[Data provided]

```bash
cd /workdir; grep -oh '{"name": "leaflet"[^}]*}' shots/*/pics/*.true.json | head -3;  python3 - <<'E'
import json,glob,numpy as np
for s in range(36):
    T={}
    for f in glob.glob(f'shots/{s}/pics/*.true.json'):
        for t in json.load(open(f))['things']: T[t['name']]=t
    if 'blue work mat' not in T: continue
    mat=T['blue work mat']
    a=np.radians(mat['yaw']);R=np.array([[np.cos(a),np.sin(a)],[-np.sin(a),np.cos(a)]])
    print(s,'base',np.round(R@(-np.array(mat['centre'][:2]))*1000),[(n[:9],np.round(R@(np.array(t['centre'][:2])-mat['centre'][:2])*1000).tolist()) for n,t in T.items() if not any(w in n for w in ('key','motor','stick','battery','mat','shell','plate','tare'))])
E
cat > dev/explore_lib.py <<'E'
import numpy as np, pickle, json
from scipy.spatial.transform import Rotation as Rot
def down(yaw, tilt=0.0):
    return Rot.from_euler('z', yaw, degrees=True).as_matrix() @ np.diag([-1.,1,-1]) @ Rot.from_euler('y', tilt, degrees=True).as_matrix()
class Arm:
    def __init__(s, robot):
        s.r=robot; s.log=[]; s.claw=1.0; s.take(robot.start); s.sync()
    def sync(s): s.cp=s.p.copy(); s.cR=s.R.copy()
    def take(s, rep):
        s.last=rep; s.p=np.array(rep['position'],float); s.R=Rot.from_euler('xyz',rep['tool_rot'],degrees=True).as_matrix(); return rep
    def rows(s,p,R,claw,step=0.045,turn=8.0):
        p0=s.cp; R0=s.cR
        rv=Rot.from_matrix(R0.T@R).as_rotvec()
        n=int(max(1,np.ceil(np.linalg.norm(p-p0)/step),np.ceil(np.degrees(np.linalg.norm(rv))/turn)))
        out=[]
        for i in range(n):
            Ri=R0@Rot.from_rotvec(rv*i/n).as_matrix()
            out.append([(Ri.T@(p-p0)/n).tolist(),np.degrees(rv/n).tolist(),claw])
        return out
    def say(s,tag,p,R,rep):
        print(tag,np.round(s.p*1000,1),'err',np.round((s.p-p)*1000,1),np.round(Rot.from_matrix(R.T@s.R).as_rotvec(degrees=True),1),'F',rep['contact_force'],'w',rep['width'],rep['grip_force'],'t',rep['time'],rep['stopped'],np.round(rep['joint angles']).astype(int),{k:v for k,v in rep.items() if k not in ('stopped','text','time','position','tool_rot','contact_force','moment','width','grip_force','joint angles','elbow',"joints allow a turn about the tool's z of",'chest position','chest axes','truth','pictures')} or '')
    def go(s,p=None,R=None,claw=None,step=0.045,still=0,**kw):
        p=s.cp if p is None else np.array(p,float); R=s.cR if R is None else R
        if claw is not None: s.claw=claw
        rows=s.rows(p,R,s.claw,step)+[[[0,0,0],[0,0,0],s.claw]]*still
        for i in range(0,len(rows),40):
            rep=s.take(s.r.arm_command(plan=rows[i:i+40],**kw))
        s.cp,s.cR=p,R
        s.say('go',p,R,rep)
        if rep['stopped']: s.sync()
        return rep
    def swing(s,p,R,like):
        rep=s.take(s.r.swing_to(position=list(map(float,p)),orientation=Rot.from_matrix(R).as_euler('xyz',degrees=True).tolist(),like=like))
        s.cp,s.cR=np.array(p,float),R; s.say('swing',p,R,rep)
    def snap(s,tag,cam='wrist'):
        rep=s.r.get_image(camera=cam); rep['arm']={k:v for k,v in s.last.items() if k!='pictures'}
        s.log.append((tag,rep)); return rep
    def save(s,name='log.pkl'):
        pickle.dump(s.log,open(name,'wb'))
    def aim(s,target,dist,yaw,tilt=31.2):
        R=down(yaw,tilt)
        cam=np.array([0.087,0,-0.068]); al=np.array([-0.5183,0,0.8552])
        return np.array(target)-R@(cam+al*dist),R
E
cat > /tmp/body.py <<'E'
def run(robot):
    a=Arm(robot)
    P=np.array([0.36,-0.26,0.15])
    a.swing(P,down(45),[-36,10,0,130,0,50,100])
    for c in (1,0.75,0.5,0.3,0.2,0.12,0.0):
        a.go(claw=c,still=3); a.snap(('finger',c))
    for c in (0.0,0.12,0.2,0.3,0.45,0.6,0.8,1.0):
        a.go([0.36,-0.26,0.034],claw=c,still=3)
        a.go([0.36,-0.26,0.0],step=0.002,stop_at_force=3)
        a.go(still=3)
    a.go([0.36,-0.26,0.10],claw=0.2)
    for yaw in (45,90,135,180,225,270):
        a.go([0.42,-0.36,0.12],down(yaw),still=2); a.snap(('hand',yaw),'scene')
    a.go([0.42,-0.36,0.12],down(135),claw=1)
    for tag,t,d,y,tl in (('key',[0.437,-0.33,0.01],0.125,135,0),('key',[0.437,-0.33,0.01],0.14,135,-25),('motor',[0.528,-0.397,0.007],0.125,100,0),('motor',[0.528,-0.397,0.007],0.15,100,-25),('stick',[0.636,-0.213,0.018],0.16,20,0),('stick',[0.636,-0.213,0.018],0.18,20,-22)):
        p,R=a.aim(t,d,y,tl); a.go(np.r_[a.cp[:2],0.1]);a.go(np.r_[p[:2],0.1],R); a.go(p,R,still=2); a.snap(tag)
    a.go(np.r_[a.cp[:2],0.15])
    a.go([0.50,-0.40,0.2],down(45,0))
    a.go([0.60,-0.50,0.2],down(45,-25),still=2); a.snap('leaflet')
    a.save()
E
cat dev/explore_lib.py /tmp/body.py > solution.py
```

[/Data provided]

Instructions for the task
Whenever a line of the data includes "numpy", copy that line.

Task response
import json,glob,numpy as np
import numpy as np, pickle, json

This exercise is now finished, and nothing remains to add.